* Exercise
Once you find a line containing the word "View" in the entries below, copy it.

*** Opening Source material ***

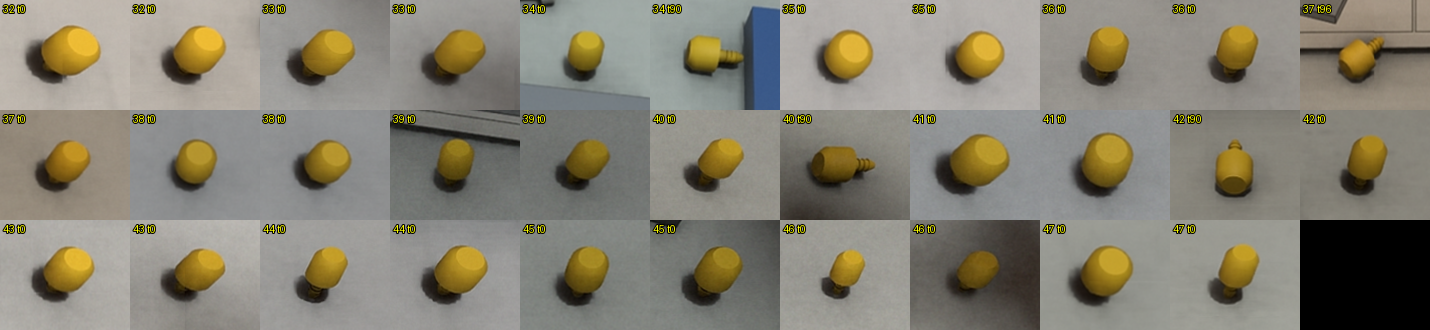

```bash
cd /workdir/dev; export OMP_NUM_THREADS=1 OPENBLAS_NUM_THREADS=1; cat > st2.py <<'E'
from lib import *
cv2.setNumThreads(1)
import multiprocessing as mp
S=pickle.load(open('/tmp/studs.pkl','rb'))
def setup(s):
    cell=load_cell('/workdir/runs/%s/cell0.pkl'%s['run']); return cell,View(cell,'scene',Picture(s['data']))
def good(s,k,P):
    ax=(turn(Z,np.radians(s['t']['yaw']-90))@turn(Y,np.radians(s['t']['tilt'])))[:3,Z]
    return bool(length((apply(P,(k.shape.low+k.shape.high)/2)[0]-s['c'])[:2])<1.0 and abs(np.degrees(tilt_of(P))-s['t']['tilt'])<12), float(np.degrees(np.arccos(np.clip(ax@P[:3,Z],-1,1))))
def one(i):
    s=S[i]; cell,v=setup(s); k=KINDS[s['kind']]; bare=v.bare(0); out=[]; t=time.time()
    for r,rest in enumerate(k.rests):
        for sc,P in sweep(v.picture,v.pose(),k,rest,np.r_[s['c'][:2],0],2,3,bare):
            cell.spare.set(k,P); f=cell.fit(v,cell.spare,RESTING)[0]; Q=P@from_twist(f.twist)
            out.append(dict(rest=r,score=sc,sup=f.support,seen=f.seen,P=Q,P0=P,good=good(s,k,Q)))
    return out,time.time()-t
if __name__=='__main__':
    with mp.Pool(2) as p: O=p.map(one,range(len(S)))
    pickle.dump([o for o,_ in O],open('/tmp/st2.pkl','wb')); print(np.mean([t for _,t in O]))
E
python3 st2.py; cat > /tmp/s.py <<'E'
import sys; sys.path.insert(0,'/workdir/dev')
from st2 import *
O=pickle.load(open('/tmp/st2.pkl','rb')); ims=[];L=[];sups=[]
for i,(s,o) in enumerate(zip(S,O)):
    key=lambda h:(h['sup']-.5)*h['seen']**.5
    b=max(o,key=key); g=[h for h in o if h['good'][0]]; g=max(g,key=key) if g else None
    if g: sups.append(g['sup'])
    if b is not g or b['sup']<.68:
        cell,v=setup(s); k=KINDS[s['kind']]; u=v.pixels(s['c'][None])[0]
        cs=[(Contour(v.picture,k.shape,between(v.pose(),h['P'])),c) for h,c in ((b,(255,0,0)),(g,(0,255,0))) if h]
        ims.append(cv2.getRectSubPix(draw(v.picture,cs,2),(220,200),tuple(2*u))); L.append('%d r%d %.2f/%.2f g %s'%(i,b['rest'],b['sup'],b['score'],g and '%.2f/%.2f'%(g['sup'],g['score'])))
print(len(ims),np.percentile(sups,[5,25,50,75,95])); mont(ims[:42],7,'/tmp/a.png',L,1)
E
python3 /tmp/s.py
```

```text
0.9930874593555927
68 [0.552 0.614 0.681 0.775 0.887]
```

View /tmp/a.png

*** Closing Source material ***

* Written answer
    cell=load_cell('/workdir/runs/%s/cell0.pkl'%s['run']); return cell,View(cell,'scene',Picture(s['data']))
View /tmp/a.png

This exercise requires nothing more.